M. GOEFLE’S fourth meal had just been served, and he was seriously occupied in giving Master Nils a lesson in deportment, while the child, standing before him with a napkin on his arm, seemed in quite a teachable mood.

“Bravo, Christian, you have come precisely at the right time!” cried the doctor of laws; “I was on the point of taking my coffee all alone. I made it myself, for both of us; I can guarantee that it is excellent, and you must want something to warm your stomach.”

“I will join you in a moment, my dear doctor,” replied Christian, taking off his torn vest and preparing to wash his hands, which were covered with blood.

“Good gracious!” resumed M. Goefle, “are you wounded, or have you by chance cut the throats of all the bears of Sevenberg?”

“There has been a little of that,” replied Christian, “but I think it is human blood that is on my hands now, Oh, M. Goefle, I have such a story to tell you!”

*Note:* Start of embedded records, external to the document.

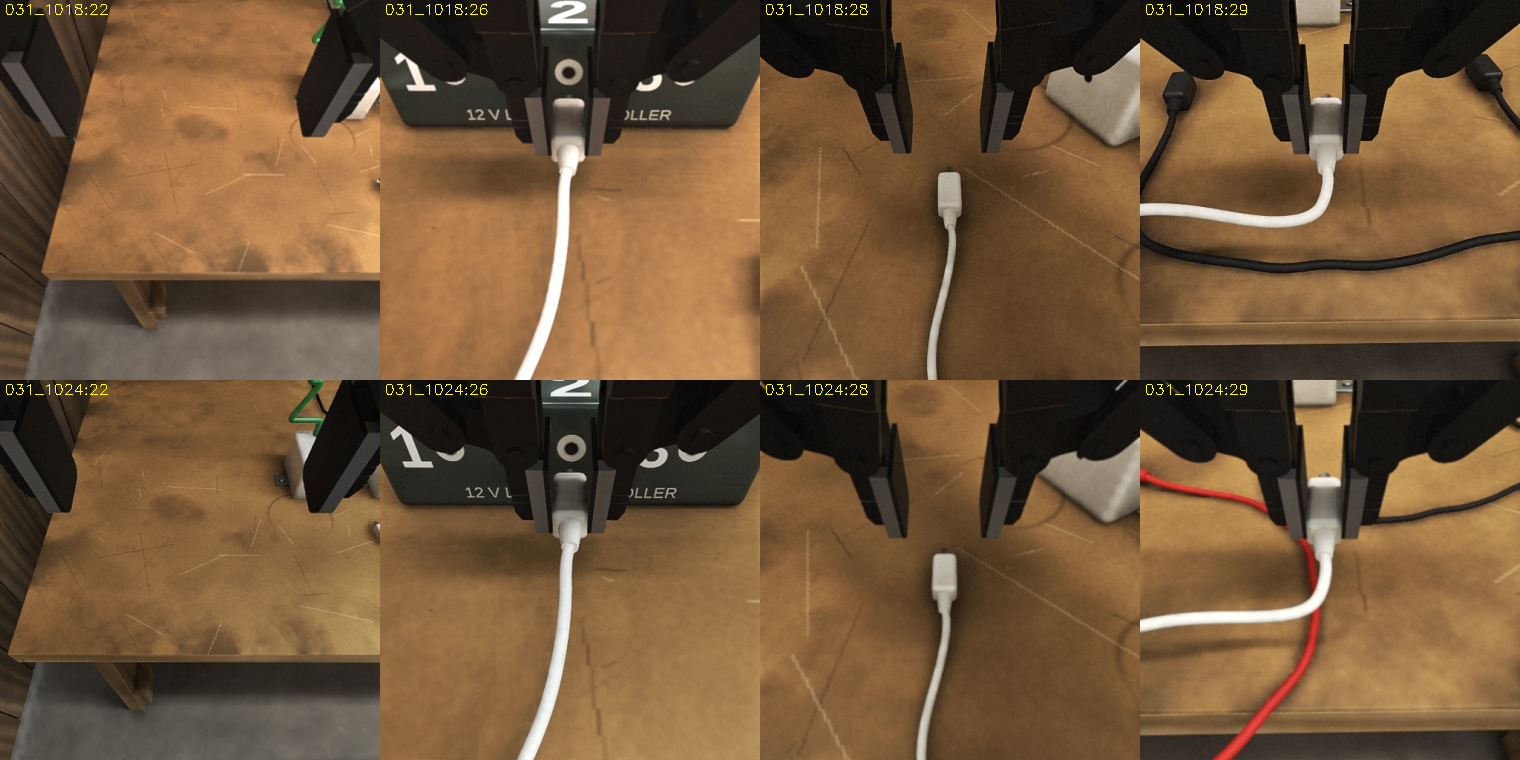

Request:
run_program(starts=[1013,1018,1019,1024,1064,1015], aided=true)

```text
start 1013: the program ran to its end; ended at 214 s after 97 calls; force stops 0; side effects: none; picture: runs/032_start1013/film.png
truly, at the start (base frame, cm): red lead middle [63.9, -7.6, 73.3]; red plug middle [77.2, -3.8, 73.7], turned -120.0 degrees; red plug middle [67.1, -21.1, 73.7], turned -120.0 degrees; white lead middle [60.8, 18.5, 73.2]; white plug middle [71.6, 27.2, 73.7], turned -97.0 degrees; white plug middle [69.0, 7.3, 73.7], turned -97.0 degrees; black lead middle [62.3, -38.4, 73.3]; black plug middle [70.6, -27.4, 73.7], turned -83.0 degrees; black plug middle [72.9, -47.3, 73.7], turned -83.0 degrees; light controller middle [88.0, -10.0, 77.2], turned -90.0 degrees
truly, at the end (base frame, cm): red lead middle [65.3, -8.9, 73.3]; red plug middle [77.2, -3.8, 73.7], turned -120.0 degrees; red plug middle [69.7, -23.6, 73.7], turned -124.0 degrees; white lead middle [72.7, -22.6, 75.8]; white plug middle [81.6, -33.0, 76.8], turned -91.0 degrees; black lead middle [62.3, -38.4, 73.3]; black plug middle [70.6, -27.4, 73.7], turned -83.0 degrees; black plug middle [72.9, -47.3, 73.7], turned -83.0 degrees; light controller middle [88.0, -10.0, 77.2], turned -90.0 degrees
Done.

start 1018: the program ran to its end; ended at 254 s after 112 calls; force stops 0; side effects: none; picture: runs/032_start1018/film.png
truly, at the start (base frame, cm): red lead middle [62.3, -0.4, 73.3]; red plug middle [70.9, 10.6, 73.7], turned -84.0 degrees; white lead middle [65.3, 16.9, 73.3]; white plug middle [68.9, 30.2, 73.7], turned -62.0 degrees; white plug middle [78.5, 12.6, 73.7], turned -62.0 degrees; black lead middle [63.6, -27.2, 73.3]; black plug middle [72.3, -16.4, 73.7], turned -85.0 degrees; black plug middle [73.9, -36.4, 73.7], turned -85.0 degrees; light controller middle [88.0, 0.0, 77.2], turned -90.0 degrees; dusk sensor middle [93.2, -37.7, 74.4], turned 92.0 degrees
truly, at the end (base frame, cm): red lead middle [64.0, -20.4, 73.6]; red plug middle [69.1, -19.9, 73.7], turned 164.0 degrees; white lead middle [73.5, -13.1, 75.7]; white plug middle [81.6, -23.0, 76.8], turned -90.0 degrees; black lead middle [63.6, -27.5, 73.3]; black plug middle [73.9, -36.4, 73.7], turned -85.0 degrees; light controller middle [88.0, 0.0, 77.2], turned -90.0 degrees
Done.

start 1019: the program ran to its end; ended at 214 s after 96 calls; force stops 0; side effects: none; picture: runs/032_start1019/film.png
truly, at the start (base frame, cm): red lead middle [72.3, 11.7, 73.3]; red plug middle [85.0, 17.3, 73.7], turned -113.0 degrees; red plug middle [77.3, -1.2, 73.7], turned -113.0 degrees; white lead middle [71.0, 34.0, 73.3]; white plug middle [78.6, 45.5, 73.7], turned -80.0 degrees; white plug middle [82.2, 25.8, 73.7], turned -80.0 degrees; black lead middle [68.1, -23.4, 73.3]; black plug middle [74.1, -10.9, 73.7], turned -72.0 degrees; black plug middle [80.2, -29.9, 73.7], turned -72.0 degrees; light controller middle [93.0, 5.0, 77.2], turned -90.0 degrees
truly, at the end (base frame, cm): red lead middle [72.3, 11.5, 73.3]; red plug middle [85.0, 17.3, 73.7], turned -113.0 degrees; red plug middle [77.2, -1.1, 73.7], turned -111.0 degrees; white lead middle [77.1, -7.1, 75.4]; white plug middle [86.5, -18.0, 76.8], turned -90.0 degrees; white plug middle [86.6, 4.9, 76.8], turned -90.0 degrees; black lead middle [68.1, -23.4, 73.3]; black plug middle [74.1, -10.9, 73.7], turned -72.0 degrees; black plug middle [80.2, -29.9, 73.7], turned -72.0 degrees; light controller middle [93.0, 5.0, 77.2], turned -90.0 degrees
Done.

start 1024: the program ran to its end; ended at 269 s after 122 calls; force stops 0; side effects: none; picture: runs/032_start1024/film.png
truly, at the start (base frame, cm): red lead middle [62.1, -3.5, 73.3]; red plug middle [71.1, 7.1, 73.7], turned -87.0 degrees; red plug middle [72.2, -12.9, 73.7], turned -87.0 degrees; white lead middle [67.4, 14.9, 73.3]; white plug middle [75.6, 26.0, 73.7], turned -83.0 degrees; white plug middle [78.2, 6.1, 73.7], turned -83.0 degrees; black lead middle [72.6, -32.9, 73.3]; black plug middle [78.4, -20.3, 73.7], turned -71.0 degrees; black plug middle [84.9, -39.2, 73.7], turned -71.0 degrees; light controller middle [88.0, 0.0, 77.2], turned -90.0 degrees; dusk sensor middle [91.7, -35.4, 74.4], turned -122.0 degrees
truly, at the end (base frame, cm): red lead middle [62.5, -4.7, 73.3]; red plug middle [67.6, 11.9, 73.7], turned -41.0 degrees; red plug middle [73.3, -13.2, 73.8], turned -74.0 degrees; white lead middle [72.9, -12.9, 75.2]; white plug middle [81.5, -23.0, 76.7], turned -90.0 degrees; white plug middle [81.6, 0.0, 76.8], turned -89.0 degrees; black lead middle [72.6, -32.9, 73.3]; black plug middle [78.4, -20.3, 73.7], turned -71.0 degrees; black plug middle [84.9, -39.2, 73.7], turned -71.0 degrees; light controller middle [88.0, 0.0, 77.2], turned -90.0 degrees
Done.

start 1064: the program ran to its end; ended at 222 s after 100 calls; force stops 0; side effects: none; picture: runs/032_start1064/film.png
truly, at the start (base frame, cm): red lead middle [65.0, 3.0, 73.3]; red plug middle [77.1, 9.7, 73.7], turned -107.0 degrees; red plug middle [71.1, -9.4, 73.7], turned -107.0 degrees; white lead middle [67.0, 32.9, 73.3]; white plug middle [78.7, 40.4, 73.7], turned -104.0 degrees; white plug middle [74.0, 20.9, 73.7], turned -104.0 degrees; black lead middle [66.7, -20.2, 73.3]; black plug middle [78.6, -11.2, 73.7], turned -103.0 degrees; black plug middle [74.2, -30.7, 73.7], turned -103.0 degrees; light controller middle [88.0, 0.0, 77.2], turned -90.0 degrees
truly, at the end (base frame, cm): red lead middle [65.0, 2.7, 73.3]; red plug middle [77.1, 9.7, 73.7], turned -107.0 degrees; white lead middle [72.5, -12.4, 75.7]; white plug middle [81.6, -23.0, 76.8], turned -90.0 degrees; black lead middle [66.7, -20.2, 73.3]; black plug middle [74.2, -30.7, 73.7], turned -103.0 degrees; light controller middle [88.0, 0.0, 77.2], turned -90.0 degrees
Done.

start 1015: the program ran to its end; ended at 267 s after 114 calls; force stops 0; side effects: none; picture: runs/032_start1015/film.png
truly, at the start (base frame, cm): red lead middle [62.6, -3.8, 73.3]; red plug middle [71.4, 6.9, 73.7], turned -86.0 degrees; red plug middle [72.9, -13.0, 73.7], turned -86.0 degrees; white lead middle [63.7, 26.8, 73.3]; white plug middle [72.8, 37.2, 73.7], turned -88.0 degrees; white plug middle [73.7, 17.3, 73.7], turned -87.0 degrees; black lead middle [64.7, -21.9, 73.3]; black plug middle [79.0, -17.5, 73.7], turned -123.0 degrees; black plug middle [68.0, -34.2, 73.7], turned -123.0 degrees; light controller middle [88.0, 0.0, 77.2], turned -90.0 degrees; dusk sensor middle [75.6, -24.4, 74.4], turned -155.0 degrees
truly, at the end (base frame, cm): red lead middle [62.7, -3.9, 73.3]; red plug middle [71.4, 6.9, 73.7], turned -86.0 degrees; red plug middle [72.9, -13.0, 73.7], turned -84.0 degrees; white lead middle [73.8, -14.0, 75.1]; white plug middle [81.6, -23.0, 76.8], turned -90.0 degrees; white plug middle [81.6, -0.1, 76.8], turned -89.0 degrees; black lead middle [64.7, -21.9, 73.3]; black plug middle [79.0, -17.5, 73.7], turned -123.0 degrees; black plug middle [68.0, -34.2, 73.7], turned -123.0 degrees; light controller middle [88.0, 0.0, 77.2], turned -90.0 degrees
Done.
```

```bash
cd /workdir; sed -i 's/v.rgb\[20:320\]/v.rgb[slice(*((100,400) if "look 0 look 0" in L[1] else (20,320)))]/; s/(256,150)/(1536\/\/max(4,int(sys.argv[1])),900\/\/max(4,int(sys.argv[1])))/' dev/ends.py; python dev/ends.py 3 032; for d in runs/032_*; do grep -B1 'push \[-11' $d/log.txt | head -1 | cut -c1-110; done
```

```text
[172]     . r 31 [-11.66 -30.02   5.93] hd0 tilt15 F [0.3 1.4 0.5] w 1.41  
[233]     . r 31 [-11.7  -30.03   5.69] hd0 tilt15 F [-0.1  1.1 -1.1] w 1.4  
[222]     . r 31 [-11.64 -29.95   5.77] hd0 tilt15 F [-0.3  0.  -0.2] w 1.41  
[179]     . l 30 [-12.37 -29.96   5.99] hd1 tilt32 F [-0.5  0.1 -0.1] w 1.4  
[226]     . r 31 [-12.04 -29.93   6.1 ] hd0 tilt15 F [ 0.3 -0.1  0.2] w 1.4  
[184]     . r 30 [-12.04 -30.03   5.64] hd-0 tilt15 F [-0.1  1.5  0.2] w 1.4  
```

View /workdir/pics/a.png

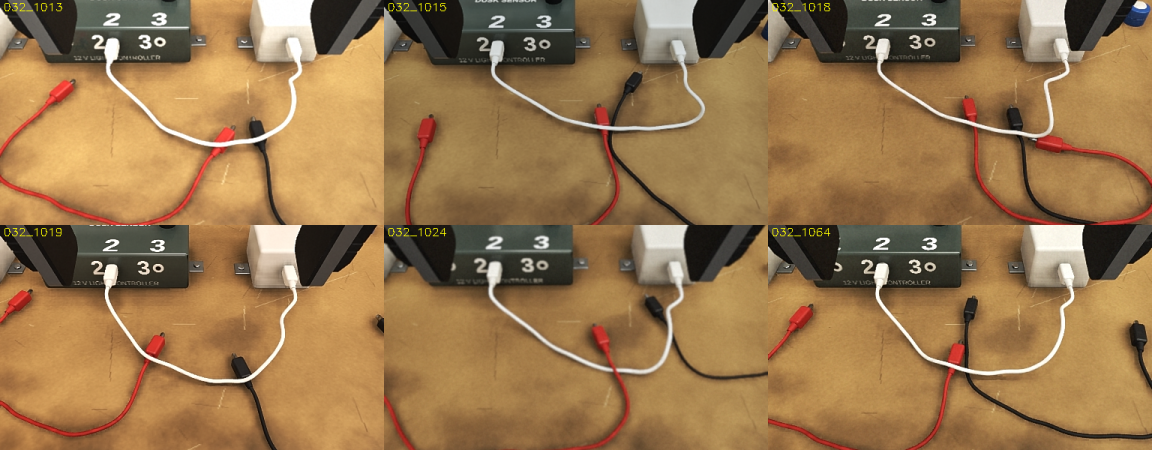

“You are pale!” cried the lawyer; “you have something more serious to tell me about than a hunting exploit. What has happened—a quarrel—a misfortune? Speak quickly—you take away my appetite.”

“Nothing has happened to me that ought to have that effect upon you, M. Goefle. Go on with your supper. I will try to keep you company, and I will speak French, because of—”

“Yes, yes,” replied M. Goefle, in French; “because of the red ears of this little imbecile. Go on, I hear you.”

While Christian was giving M. Goefle all the particulars of his adventures, and confiding to him also his conjectures and his emotions, they heard from afar the sound of the noisy fanfares. The baron had left the forest as he so frequently disappeared from his saloons. The cold, the fatigue of the expedition, and, above all, his impatience to attend to the business treated of in Johan’s missive, were more than he could endure, and accordingly, after killing a deer, he had stepped into his sleigh under the pretence of going farther on, while the other hunters were requested to pay no attention to his movements, but to continue their sports in any way they chose. Soon after, Larrson and the lieutenant had joined this hunt, where, agreeably to the universal anticipation, no trace of any bears had been seen, but where some few white deer had been killed, and a great number of very large hares.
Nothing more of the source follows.